Soon the grass ended, and we stepped onto beautiful white powdered sand. Waves gently rolled onto the beach, and sleepily slipped back into the vast blue sea. In the middle of the sand was a tent of luxuriously ornate fabric, with decorative posts, golden ropes, and flags depicting the symbol of a deer eating a growing leaf. The sides of this tent were tapestries, and the scenes on them ranged from wildlife to what might have been illustrations from the Kama Sutra’s more advanced pages.

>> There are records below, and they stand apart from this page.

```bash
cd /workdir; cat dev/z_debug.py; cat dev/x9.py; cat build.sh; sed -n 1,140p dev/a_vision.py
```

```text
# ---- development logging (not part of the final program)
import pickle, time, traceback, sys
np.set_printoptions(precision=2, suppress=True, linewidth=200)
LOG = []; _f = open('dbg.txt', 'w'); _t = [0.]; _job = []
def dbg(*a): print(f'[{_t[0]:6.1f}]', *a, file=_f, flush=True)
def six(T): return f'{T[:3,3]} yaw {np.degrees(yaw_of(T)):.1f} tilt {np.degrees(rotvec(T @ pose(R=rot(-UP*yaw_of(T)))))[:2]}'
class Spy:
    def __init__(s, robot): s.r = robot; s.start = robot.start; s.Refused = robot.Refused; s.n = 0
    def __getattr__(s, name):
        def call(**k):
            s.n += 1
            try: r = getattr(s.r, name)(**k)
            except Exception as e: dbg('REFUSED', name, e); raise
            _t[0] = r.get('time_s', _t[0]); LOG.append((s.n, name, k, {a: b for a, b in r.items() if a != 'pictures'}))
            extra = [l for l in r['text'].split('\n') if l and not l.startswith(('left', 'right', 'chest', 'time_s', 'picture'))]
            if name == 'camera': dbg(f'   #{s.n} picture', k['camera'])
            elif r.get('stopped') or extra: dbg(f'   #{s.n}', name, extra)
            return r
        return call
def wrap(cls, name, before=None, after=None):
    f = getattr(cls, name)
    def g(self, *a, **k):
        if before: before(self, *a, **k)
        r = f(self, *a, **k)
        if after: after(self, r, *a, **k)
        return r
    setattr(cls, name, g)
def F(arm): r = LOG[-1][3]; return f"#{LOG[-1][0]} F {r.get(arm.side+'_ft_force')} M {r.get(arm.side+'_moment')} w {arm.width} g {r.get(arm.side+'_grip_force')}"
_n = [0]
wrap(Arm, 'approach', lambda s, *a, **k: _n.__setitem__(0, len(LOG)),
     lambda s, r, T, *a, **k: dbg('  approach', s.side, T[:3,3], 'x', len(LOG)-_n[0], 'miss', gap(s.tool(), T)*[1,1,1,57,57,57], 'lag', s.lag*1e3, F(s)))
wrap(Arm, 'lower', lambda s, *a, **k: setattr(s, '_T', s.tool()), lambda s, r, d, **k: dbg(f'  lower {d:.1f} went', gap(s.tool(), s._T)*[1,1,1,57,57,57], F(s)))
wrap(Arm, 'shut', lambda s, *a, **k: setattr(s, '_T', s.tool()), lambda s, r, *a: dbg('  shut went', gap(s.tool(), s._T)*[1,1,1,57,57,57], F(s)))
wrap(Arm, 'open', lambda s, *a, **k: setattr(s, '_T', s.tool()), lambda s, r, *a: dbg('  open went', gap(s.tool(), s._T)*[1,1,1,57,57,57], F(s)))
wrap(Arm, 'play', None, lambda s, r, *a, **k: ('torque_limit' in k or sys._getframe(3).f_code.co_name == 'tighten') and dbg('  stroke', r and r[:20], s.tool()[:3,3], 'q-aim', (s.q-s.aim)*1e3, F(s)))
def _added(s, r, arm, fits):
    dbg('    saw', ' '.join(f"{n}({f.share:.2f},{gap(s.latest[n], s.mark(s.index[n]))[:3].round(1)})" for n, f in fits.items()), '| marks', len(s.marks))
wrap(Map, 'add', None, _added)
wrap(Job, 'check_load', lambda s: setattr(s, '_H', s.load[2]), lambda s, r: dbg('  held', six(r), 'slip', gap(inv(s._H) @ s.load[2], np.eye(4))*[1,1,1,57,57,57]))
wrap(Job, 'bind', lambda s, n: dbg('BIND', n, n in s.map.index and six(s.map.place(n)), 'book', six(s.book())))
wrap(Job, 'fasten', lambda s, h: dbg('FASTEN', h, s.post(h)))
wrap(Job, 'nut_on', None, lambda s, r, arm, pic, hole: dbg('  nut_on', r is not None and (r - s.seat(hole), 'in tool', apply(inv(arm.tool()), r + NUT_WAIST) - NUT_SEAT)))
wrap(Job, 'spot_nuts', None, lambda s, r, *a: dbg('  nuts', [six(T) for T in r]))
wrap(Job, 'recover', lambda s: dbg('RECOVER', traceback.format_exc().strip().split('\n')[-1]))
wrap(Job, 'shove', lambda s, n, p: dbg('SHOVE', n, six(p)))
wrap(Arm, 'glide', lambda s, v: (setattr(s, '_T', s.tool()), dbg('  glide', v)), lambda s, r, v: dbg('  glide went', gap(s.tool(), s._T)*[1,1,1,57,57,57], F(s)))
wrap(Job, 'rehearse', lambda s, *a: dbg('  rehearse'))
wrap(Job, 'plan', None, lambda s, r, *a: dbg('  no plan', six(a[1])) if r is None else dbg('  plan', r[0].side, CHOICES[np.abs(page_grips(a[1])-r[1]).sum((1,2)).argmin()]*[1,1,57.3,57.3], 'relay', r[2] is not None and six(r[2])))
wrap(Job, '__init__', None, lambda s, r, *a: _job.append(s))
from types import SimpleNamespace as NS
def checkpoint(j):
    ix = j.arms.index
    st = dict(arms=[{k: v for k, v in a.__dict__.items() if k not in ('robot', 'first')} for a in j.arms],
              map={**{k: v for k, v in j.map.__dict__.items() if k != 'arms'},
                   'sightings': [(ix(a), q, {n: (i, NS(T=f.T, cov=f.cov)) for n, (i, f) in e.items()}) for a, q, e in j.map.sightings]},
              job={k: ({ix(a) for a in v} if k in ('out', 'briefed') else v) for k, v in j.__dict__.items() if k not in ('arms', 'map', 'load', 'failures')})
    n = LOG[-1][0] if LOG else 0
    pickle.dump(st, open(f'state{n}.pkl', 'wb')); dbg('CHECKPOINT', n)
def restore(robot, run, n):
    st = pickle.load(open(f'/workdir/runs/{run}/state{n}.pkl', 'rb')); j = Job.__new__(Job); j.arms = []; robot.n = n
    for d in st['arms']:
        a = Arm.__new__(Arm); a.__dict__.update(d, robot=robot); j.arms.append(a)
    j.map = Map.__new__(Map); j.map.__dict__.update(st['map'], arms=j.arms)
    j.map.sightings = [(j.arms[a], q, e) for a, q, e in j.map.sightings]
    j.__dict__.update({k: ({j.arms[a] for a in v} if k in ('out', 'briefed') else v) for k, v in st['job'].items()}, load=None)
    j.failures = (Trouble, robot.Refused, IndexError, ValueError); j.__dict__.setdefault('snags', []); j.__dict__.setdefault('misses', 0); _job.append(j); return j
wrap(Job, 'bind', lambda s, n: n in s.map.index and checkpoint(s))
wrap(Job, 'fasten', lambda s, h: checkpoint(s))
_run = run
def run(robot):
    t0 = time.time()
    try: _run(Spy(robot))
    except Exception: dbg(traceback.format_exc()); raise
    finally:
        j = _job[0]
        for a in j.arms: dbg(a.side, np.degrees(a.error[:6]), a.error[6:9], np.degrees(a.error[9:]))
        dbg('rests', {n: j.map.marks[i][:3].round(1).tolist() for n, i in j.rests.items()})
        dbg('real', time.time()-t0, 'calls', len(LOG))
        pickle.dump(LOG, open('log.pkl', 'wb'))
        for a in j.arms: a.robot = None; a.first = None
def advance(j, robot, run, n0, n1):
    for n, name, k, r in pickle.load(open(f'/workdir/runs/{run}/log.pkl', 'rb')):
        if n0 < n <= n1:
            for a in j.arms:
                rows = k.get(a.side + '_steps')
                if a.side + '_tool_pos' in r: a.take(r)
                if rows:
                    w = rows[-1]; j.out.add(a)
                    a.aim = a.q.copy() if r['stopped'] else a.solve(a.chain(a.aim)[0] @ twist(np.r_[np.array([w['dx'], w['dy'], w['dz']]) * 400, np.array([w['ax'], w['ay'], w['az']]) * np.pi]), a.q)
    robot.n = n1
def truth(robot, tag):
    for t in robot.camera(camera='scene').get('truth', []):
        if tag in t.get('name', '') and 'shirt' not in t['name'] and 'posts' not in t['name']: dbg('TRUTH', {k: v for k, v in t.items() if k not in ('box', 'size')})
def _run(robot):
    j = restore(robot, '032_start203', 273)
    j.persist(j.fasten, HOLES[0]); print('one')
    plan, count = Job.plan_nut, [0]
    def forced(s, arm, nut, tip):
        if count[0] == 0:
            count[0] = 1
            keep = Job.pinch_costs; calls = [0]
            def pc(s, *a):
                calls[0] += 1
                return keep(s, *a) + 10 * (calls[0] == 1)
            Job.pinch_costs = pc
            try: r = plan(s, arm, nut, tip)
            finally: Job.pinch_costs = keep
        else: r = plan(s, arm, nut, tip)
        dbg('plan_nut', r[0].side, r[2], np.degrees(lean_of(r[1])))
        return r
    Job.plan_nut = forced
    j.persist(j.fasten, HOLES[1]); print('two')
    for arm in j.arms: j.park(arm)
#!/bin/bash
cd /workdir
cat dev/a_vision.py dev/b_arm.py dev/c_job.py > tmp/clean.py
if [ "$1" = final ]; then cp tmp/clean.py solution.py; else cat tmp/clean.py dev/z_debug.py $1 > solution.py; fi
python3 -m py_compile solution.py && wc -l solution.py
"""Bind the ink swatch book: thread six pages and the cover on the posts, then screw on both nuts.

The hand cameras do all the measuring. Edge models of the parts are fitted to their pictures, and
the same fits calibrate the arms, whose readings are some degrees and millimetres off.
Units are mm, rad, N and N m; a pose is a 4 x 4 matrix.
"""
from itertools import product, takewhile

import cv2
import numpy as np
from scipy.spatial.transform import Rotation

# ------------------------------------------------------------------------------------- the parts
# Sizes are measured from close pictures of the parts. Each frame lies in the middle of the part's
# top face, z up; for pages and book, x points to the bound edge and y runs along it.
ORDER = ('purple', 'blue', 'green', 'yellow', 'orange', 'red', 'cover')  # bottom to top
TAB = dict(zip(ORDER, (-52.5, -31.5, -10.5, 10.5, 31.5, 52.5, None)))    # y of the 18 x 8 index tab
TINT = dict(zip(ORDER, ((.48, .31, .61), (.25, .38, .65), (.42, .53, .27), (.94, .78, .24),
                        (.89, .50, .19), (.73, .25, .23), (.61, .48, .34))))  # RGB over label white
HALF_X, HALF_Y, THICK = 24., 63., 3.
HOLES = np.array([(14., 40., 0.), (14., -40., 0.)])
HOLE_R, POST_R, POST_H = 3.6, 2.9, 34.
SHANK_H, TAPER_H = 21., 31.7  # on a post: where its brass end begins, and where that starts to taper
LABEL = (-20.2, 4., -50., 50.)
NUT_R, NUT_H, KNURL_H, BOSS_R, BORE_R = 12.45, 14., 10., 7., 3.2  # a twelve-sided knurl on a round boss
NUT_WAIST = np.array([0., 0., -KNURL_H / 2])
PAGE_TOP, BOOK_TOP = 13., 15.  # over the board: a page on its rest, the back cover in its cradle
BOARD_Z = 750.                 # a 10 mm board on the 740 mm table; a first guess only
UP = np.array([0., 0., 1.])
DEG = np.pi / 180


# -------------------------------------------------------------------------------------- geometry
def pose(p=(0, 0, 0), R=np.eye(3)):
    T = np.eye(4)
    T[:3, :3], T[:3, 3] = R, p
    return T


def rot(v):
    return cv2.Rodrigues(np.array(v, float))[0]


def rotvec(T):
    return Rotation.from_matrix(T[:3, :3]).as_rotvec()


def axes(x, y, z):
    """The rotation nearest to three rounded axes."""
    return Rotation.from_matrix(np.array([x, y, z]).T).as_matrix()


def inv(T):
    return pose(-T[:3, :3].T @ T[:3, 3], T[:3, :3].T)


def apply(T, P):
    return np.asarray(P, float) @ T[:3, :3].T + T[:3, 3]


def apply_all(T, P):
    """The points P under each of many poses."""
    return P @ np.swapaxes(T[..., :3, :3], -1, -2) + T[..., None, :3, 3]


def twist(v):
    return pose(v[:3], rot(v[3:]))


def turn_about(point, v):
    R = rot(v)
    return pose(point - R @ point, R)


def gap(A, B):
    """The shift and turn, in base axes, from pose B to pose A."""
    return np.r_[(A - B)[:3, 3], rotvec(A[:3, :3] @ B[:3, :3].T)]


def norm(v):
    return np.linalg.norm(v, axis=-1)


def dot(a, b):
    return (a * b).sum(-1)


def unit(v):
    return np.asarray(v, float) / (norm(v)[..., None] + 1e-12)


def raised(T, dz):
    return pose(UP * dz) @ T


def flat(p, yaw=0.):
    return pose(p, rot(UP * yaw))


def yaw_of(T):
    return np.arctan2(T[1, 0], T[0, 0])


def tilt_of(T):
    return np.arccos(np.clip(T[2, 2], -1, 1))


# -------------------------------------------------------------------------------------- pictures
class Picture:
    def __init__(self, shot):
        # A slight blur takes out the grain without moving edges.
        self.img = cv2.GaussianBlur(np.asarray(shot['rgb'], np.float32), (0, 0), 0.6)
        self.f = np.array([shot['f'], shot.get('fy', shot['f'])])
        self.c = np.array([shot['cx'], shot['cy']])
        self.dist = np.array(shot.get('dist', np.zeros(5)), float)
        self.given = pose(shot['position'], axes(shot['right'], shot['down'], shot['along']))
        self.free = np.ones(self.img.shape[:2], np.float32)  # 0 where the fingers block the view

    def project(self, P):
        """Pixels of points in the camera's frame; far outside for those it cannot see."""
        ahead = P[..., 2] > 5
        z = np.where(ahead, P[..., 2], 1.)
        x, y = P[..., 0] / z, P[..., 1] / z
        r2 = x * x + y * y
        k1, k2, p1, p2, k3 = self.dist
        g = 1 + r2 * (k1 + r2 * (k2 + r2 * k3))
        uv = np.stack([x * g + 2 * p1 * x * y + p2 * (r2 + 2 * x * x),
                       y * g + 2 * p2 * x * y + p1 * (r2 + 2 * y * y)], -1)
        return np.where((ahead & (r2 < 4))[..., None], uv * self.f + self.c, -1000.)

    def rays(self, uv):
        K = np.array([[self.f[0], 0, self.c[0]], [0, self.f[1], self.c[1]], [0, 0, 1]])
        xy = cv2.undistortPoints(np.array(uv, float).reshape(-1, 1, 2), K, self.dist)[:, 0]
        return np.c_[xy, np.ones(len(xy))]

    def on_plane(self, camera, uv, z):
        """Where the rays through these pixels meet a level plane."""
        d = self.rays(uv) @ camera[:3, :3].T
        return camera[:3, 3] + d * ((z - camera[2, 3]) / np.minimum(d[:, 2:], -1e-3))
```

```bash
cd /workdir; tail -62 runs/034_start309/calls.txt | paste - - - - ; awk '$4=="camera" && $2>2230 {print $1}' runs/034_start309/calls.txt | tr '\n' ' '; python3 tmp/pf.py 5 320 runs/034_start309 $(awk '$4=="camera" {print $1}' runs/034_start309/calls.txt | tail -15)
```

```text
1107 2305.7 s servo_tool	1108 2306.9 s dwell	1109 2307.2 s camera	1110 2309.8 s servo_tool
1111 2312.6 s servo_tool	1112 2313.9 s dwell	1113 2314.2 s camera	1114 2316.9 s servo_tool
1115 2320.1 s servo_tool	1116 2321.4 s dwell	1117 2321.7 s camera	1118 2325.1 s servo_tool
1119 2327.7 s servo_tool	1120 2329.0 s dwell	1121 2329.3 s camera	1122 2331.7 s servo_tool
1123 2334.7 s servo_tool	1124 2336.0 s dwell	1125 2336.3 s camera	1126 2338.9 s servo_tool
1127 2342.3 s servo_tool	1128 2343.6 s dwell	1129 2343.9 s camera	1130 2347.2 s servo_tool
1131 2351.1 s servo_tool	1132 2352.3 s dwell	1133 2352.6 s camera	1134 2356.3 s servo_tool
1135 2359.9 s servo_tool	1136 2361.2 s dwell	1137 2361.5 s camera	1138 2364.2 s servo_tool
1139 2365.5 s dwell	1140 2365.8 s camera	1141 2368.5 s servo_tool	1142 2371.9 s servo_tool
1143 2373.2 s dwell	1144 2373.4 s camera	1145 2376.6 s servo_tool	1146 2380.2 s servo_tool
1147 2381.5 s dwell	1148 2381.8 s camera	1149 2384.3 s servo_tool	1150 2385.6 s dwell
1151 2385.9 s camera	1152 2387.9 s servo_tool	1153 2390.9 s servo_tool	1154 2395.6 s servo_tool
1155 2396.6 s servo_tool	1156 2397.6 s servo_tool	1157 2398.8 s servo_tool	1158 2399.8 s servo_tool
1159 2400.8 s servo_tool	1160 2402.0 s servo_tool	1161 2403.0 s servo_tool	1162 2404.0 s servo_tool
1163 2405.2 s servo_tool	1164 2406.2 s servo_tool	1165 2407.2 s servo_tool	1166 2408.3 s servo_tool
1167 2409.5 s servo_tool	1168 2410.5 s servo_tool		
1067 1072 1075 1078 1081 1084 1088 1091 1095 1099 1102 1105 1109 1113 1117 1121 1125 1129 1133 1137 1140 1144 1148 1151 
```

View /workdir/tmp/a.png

The Emperor turned back to us with a sly grin. “This will be a pleasure for us both! Allow me to introduce you to my wives!” We came around to the front of the tent, which was open to the sea. Inside was dark, but we could see silhouetted on the translucent cloth walls a huge bed on which were the almost pornographically shapely silhouettes of two women. They embraced and were kneeling on the bed between numerous tasseled pillows, kissing. When they noticed us, one of them leaped from the bed and ran to the Emperor. She was more flawless than a fashion model in her barely existent bikini and terra-cotta tanned skin. She looked at the Emperor doe-eyed, threw her arms around him and kissed him deeply.